In Silico prediction of putative epitopes in structural polyprotein of Chikungunya virus
J. Asnet Mary1 (MSc, ADBI), S. Kavitha1 (MSc), V. Victoria1(MSc), R. Paramasivan2 (PhD), R.Shenbagarathai1(PhD)*,
P. Selvanayagam1 (PhD), T. Madhanmohan3 (PhD).
1. Bioinformatics Centre, Department of Biotechnology, Lady Doak College, 2. CRME (ICMR), Madurai 3. Department of Biotechnology, New Delhi, India.

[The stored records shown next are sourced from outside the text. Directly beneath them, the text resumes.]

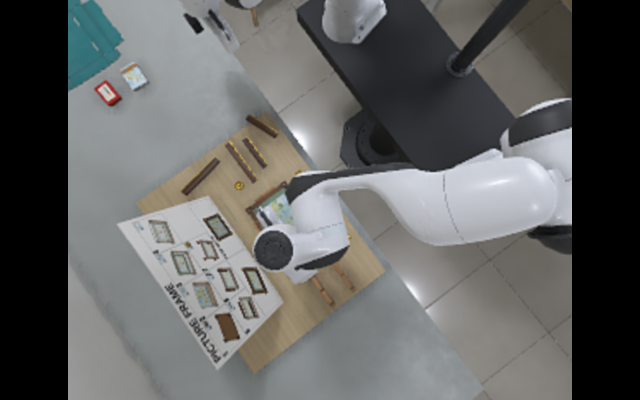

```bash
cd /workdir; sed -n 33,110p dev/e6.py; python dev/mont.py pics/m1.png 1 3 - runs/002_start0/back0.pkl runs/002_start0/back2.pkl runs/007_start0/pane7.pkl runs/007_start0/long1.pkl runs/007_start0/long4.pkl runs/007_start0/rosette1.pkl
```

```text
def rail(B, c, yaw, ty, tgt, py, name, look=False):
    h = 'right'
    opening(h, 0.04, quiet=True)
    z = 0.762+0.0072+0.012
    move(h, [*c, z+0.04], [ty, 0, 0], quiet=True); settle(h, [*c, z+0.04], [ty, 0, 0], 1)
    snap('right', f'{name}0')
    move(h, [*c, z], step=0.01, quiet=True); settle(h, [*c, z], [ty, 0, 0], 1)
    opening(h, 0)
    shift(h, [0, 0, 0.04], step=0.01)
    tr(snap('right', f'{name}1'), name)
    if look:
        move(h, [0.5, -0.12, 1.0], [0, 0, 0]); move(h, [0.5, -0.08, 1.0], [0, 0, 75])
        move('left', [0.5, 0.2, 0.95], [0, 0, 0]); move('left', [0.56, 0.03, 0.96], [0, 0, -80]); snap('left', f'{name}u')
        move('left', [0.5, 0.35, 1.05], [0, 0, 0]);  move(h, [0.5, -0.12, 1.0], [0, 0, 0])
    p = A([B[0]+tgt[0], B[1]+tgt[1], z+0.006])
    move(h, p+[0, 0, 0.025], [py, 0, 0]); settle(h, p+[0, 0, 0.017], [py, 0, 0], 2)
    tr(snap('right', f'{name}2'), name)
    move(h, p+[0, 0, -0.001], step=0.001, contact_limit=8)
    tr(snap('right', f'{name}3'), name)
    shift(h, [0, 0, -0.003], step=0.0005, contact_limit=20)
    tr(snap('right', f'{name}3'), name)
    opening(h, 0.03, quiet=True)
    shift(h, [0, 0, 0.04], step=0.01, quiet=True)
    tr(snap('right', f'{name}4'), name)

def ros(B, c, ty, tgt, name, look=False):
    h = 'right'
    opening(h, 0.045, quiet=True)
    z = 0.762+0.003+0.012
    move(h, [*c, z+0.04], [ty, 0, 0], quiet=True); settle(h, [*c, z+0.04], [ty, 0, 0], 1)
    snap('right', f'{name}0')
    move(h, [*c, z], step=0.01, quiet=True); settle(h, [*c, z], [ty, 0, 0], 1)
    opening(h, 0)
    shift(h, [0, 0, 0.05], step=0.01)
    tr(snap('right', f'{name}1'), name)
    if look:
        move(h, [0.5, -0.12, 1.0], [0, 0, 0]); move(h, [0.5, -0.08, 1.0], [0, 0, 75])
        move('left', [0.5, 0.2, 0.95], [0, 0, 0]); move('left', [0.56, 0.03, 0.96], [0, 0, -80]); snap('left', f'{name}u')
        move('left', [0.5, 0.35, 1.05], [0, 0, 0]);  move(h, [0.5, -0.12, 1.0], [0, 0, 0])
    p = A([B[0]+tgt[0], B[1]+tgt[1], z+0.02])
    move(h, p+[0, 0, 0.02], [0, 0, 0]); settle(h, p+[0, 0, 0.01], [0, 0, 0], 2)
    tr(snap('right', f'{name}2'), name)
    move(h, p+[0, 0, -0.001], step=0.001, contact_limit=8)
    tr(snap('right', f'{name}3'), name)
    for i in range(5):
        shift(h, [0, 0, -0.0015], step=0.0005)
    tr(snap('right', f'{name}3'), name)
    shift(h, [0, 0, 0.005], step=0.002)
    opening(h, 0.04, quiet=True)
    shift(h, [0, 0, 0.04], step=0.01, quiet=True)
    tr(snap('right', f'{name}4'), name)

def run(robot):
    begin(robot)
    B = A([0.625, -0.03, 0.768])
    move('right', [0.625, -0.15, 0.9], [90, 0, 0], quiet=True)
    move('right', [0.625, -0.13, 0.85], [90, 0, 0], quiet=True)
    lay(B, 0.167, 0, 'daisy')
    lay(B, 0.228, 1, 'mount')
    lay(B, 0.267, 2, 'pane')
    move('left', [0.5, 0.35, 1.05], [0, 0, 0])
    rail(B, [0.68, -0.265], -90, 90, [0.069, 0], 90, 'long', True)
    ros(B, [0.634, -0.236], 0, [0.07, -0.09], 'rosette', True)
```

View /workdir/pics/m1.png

Asnet Mary J, Kavitha S, Victoria V, Paramasivan R, Shenbagarathai R, Selvanayagam P, Madhanmohan T., In Silico prediction of putative epitopes in structural polyprotein of Chikungunya virus, Onl J Bioinform., 21(3): 225-235, 2020. Chikungunya (CHIKF) is associated with acute fever, including asthenia, skin rash, polyarthritis and occasionally, encephalitis in humans. The virus is transmitted by Aedes aegypti and Aedes albopictus and there is no specific treatment or vaccine as of this date. We predict putative epitopes of Chikungunya virus from In silico analysis of genome sequences with Open reading frame (ORF) and putative proteins by BLAST. 3D structure of viral polyproteins and 17 B-cell epitopes were determined for accessibility, flexibility, hydrophilicity, β-turn and linearity by BCPred server. One epitope capsid protein with residues range 85 – 104 amino acid was immunogenic in the entire structural polyprotein of CHIKV in BCIPED database with maximum score. We used PROPREDL to test B-cell epitope for T-cell epitopes and MHC class I binding sites. We found binding with 25 MHC alleles in humans supporting further assessment of these putative epitopes of CHIKV In Vivo.
Keywords: Chikungunya virus, genome, epitopes, BCPred, Bcipep, MHC binding, vaccine.